Salin Artikel

Kisah Widyo, Pemilik Bolang-Baling Legendaris yang Bertahan Sejak Tahun 1973 di Kota Semarang

SEMARANG, KOMPAS.com- Di antara banyaknya penjual bolang-baling di Kota Semarang, "Bolang-Baling Peterongan" milik Oei Widyo Subodo merupakan salah satu jajanan khas Semarang yang legendaris.

Terletak di Jalan Wonodri Krajan III, Kota Semarang, rumah produksi "Bolang-Baling Peterongan" ini berdiri.

Tampak beberapa orang sedang memotong adonan dan menggoreng bolang-baling di wajan yang besar. Sedangkan satu orang lainnya, mengantar bolang-baling yang sudah matang ke gerobak pangkalannya, tepatnya di pinggir jalan depan Rumah Makan Nglaras Rasa Peterongan.

Pemilik Bolang-Baling Peterongan yang kerap disapa Widyo itu menuturkan, makanan hasil racikannya ini sudah berdiri sejak tahun 1973 lalu.

Awalnya, Widyo mendapatkan resep dari kawan karibnya keturunan Tionghoa yang ahli dalam membuat bolang-baling maupun cakwe.

Namun lantaran kawannya lebih memilih menjadi tukang becak, maka dirinyalah yang mengaplikasikan resep tersebut untuk usaha dagangnya.

"Guru saya itu orang Jepara, tapi orangtuanya dari China. Si ayahnya dulu produksi bolang-baling, sampai sudah punya nama besar di sana. Tapi anehnya, guru saya itu memilih jadi tukang becak, bukan usaha bolang-baling. Dan yang resep bolang-baling itu diajarkan ke saya," jelas Widyo saat ditemui Kompas.com, Rabu (22/2/2023).

Lebih jelas Widyo mengatakan, tidak sulit untuk membuat bolang-baling miliknya ini. Bahan-bahan yang perlu disiapkan yaitu tepung terigu, gula pasir, vanili, dan babon atau bibit.

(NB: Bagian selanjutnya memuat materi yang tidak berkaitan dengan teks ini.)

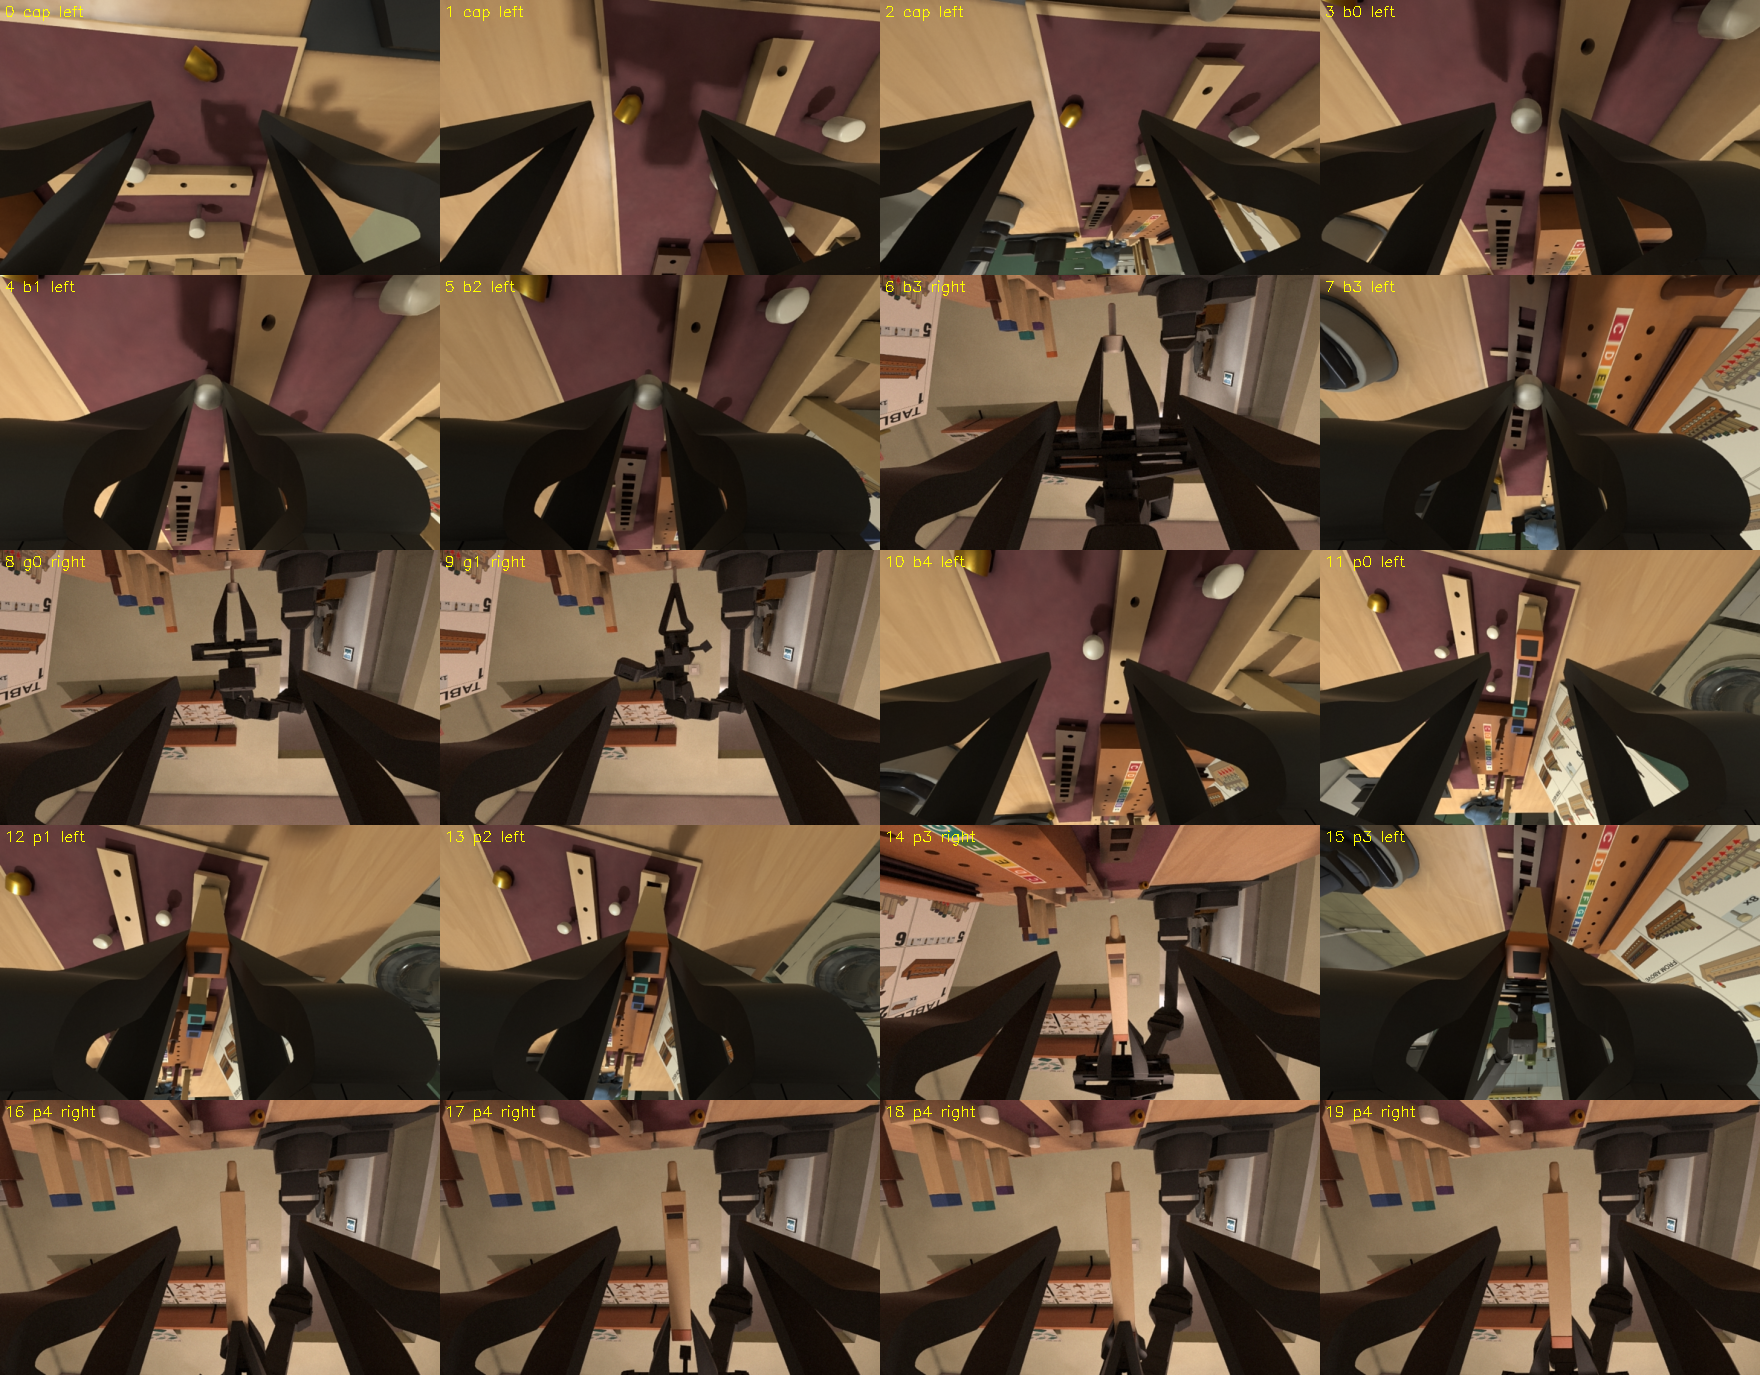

Sedangkan cara membuatnya, bahan tersebut dicampur dan diaduk menjadi satu. Lebih lanjut, olahan didiamkan kemudian digoreng dengan minyak panas.

"Babon itu istilahnya bibit. Itu adalah sisa-sisa potongan, lalu didiamkan sampai besok harinya. Yang kalau saya campurkan ke bolang-baling itu jadi berkembang. Jadi tidak bisa beli di toko-toko," jelas dia.

Dirinya menyebut, saat ini Bolang-Baling Peterongan memiliki beragam varian rasa. Selain original, ada rasa coklat, tiramisu, dan keju.

Bukan tanpa alasan, hal tersebut merupakan hasil usulan dari pelanggan dan inovasi dari dua cucunya yang nantinya akan meneruskan jejak Widyo.

"Varian rasa itu baru satu tahunan, itu atas usul cucu saya. Kalau saya aslinya ingin mempertahankan yang orisinil, yang apa adanya. Biar orang tahu rasa bolang-baling sesungguhnya. Misal ada wijen dan lain-lain itu tidak asli," tutur pria berusia 73 tahun ini.

Tidak perlu khawatir, satu bolang-baling milik Widyo itu dijual dengan harga terjangkau, yaitu Rp 3500.

Dalam satu hari, Widyo bisa mengolah 30 kilogram adonan bolang-baling, atau memproduksi sekitar 1500 buah bolang-baling.

"Setiap hari rata-rata pasti habis. Mulai jualan jam 14.00, tutupnya sehabisnya. Maksimal jam 23.00 WIB tutup," terang dia.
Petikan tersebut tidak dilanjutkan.